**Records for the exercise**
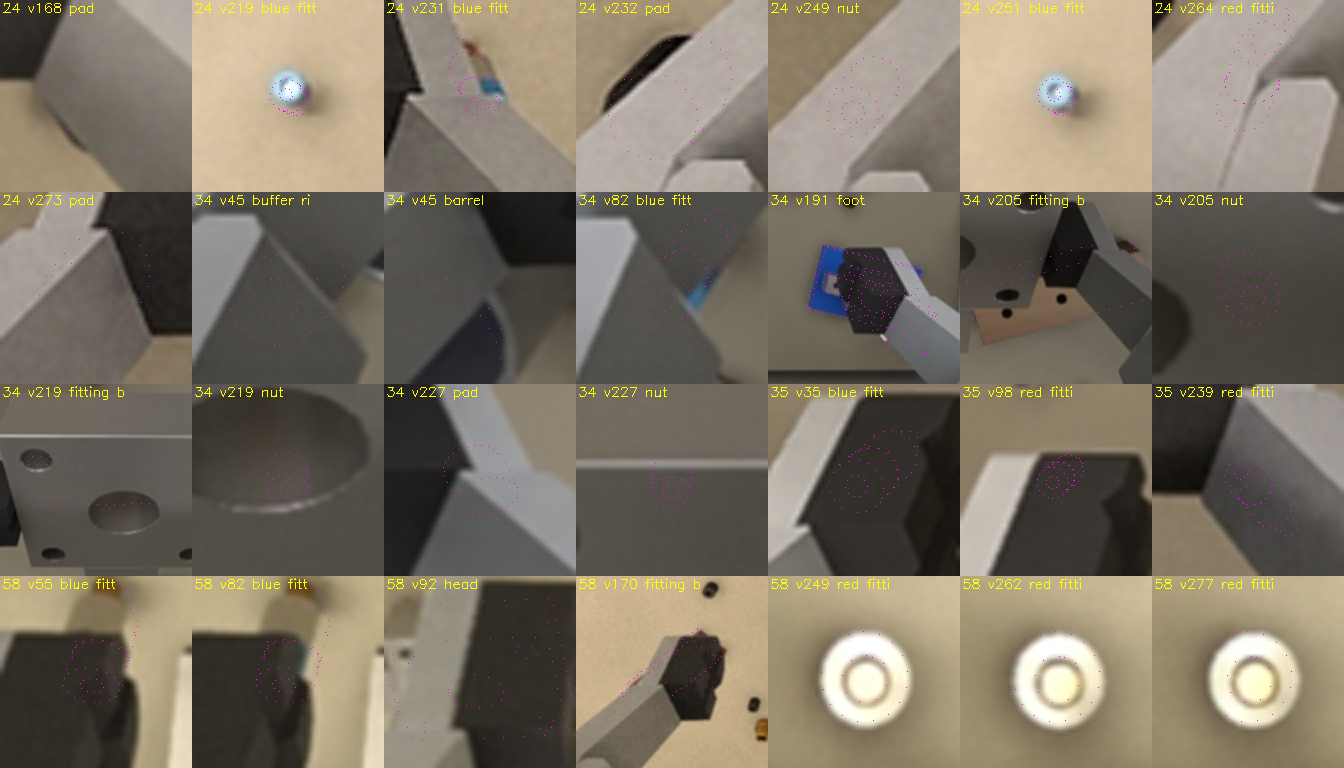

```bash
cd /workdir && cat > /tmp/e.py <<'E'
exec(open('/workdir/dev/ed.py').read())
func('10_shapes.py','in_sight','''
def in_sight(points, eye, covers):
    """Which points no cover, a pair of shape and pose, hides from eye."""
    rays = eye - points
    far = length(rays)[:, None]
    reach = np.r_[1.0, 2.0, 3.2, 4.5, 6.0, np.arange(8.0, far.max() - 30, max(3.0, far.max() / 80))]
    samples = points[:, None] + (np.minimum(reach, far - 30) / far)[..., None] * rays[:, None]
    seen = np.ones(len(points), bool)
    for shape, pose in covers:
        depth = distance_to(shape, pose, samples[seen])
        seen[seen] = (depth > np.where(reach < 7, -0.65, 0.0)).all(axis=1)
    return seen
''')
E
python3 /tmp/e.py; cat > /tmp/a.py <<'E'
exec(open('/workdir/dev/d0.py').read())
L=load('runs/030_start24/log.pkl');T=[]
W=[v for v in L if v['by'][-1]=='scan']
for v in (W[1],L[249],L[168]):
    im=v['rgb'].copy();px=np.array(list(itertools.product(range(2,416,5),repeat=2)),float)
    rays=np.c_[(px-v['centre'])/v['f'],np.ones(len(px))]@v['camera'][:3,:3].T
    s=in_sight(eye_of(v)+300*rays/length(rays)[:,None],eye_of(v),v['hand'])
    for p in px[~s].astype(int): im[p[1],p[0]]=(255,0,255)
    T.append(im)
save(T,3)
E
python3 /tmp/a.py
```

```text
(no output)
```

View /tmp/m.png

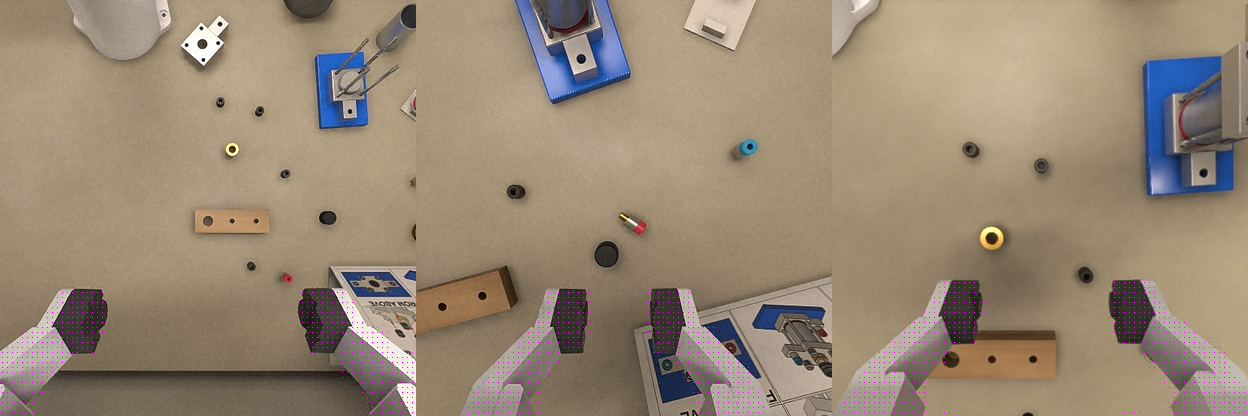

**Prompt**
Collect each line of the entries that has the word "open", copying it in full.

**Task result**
exec(open('/workdir/dev/ed.py').read())
exec(open('/workdir/dev/d0.py').read())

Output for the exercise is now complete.